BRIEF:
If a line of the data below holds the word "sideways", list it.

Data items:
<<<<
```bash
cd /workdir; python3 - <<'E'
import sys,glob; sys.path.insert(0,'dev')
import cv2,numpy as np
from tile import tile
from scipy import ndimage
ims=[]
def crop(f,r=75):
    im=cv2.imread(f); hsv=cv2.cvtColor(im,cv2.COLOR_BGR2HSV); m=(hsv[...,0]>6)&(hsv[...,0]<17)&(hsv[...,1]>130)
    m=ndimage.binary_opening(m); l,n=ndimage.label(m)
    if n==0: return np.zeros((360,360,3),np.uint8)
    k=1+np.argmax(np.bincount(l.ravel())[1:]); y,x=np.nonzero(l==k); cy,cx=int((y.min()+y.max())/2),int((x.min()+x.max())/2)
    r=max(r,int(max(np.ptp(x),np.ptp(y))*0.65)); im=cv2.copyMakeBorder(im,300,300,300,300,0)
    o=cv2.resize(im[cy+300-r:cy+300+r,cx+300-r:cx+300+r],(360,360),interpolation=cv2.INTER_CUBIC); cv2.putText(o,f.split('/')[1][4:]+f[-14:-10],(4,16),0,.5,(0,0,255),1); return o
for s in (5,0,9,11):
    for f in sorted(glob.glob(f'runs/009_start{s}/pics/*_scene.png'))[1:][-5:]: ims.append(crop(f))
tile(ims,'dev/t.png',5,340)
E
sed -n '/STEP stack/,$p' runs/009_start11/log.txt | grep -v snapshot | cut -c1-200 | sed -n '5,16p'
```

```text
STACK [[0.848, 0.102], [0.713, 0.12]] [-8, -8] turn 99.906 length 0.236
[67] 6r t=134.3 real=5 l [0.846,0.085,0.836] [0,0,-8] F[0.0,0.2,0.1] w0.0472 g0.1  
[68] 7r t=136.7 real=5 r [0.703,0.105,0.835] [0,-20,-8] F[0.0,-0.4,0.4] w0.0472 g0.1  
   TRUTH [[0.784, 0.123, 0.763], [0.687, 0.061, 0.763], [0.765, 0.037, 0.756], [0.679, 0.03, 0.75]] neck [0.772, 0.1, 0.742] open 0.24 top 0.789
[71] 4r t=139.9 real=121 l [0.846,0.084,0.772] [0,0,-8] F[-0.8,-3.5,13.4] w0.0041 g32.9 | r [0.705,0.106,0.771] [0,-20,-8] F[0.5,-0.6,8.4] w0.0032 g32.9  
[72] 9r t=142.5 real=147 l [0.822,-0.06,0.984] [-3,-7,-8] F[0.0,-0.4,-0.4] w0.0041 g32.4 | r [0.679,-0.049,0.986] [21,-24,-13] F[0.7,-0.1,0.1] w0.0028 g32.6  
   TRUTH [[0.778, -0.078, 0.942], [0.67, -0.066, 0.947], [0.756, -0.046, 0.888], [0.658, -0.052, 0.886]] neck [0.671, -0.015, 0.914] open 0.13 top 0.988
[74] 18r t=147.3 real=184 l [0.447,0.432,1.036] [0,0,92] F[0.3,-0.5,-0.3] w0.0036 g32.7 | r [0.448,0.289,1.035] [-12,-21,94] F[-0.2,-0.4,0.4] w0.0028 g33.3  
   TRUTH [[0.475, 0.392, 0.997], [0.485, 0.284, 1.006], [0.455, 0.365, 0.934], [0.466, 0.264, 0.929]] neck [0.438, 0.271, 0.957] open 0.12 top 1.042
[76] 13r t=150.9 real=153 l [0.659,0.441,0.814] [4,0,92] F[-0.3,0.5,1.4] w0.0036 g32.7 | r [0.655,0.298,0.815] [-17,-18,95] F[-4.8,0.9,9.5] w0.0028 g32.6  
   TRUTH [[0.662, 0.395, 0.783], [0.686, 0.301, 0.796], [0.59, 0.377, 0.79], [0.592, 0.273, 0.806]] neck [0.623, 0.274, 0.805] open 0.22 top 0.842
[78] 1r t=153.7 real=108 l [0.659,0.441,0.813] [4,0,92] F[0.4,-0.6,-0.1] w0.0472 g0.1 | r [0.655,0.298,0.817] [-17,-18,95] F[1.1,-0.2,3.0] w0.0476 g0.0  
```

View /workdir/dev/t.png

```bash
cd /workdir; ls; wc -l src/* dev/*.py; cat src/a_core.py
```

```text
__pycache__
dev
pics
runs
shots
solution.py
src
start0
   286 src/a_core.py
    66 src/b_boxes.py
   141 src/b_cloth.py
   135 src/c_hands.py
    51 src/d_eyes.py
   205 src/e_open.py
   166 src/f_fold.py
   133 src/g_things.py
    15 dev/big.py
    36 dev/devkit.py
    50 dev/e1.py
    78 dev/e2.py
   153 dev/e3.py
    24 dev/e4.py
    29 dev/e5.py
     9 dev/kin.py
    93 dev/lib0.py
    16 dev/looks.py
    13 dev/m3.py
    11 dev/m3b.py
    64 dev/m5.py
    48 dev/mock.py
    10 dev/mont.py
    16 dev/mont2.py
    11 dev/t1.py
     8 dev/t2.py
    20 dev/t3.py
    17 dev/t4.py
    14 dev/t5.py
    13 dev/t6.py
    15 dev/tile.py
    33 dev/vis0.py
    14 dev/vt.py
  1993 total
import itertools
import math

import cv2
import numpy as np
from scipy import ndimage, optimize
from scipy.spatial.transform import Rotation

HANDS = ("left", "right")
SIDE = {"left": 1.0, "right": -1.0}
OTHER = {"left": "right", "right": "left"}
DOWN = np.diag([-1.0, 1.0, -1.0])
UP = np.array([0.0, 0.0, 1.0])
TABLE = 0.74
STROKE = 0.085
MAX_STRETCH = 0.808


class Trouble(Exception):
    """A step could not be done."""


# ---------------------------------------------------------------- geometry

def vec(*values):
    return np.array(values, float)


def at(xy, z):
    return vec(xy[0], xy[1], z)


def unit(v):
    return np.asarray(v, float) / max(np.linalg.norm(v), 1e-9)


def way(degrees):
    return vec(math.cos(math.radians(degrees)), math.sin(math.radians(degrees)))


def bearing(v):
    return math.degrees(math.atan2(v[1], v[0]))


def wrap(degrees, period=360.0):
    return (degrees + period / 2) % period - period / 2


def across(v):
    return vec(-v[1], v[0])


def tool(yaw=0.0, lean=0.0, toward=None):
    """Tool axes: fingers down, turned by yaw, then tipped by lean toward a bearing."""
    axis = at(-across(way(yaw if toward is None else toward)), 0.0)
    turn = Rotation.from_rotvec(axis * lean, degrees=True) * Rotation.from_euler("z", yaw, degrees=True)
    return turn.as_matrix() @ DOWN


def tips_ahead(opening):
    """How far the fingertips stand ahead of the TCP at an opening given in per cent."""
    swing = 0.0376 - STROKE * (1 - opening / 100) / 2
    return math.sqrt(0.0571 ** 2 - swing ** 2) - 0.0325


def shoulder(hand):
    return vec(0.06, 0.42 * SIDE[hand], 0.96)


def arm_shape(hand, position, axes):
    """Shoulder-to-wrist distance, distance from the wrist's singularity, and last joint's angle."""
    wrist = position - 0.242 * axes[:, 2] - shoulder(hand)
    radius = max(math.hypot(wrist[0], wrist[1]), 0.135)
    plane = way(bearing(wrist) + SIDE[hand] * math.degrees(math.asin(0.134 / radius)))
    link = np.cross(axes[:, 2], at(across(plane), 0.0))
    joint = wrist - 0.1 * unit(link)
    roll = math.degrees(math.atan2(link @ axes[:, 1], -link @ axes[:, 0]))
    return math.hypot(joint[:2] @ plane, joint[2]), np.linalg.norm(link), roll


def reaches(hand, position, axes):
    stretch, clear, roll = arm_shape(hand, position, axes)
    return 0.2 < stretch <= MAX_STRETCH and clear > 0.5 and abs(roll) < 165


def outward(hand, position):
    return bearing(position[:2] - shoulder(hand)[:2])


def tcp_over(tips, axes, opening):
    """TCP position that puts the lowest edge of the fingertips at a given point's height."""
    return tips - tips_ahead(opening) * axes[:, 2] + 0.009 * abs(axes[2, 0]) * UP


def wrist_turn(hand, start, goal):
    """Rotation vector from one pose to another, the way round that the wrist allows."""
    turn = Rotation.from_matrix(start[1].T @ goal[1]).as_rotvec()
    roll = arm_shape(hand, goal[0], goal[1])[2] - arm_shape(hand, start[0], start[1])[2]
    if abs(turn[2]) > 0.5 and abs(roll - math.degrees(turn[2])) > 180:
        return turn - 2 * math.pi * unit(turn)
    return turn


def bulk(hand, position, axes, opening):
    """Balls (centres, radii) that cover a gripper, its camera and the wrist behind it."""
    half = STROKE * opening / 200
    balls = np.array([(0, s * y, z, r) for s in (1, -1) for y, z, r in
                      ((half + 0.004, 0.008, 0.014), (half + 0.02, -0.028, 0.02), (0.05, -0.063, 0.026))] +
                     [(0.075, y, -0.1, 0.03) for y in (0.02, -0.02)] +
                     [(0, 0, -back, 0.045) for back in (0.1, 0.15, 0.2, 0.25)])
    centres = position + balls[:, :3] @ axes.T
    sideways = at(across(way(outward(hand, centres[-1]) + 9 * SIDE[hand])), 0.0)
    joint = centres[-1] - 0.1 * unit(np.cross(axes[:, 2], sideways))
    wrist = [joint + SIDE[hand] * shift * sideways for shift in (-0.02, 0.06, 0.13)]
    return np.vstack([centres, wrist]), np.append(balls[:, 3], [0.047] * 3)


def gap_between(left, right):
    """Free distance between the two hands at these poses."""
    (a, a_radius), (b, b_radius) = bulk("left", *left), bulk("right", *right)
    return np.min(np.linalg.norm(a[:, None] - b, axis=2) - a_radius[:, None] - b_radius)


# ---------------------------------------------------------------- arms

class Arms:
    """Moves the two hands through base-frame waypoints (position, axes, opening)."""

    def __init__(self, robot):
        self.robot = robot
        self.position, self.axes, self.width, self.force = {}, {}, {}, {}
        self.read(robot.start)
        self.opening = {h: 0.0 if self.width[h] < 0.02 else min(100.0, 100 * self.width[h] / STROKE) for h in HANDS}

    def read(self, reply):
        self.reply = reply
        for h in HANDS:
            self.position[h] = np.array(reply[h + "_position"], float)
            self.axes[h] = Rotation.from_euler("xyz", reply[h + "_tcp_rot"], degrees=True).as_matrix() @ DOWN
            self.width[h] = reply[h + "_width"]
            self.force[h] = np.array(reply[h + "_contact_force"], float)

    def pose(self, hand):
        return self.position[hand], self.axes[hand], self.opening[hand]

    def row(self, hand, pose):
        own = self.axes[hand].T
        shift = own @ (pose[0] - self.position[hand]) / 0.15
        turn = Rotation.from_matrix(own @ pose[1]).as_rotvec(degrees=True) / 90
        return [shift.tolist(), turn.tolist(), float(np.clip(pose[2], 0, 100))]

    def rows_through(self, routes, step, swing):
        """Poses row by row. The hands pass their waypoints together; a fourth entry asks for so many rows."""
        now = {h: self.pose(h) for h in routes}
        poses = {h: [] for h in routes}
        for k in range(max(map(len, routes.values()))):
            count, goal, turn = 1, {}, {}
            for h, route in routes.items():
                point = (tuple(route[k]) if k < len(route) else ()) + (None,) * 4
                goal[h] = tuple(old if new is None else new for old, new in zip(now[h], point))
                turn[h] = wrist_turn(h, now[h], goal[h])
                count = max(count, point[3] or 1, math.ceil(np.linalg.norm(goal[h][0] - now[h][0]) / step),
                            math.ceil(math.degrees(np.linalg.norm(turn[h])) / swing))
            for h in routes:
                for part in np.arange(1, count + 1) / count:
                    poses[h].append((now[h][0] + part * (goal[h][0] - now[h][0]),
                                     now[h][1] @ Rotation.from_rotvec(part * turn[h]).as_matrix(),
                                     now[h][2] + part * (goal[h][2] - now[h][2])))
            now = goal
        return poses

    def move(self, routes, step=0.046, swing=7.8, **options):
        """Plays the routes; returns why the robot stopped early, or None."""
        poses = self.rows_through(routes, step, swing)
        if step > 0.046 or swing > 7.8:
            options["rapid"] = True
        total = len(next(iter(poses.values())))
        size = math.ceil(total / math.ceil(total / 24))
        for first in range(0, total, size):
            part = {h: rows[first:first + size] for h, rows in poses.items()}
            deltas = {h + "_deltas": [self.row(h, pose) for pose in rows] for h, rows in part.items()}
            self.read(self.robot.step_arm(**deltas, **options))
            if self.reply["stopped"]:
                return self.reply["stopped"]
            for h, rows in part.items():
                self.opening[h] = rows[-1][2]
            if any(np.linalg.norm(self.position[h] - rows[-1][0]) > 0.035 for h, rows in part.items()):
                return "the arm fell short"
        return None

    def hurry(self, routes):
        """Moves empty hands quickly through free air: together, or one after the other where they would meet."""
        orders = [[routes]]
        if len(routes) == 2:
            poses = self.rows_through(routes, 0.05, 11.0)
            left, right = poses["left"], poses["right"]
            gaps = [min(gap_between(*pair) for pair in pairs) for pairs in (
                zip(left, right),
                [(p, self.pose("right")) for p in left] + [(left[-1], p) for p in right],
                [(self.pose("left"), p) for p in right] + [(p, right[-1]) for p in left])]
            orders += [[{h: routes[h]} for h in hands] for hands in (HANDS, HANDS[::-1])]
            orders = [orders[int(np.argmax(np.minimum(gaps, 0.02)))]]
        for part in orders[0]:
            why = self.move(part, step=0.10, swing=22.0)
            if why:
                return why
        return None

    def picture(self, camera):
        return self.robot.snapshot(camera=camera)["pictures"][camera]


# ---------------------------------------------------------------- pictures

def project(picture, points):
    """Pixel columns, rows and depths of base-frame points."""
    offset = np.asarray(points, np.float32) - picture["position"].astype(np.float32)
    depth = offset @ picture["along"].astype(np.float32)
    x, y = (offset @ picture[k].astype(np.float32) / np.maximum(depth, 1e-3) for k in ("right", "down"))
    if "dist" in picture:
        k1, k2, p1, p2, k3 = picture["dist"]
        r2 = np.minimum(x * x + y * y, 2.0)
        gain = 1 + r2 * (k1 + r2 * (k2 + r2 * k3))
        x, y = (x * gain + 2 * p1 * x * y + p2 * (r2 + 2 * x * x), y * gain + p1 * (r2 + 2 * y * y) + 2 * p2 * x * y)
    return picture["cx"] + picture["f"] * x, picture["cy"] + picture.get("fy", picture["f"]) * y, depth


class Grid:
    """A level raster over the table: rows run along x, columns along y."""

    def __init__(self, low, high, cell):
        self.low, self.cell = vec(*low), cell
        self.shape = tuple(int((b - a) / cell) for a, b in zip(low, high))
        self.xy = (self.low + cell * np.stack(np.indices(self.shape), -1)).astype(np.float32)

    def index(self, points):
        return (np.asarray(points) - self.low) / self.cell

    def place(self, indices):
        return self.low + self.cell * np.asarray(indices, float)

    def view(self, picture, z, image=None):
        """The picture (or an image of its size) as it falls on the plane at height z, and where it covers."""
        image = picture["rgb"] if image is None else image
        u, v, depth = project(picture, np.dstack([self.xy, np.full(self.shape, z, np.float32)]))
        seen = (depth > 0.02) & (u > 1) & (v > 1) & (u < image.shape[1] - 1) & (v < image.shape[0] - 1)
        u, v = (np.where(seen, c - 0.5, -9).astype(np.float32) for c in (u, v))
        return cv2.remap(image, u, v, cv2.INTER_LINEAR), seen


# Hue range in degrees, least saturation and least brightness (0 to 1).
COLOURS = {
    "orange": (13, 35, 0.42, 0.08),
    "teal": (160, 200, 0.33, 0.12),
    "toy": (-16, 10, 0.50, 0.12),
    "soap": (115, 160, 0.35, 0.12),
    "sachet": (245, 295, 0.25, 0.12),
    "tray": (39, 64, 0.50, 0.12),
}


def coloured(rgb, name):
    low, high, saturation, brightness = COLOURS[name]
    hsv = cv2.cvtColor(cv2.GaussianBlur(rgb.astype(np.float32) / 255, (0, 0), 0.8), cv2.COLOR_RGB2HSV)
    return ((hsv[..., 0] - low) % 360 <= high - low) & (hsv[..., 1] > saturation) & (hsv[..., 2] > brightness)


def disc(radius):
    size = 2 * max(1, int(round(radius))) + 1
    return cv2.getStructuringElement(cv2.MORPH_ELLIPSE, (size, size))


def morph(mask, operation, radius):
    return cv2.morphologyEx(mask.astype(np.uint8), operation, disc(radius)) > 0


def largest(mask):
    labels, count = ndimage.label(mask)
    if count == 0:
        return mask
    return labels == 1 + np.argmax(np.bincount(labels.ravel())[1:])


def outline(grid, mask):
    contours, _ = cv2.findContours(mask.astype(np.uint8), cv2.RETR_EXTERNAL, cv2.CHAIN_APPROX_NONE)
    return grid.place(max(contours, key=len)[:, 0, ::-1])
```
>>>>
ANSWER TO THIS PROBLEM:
    sideways = at(across(way(outward(hand, centres[-1]) + 9 * SIDE[hand])), 0.0)
    joint = centres[-1] - 0.1 * unit(np.cross(axes[:, 2], sideways))
    wrist = [joint + SIDE[hand] * shift * sideways for shift in (-0.02, 0.06, 0.13)]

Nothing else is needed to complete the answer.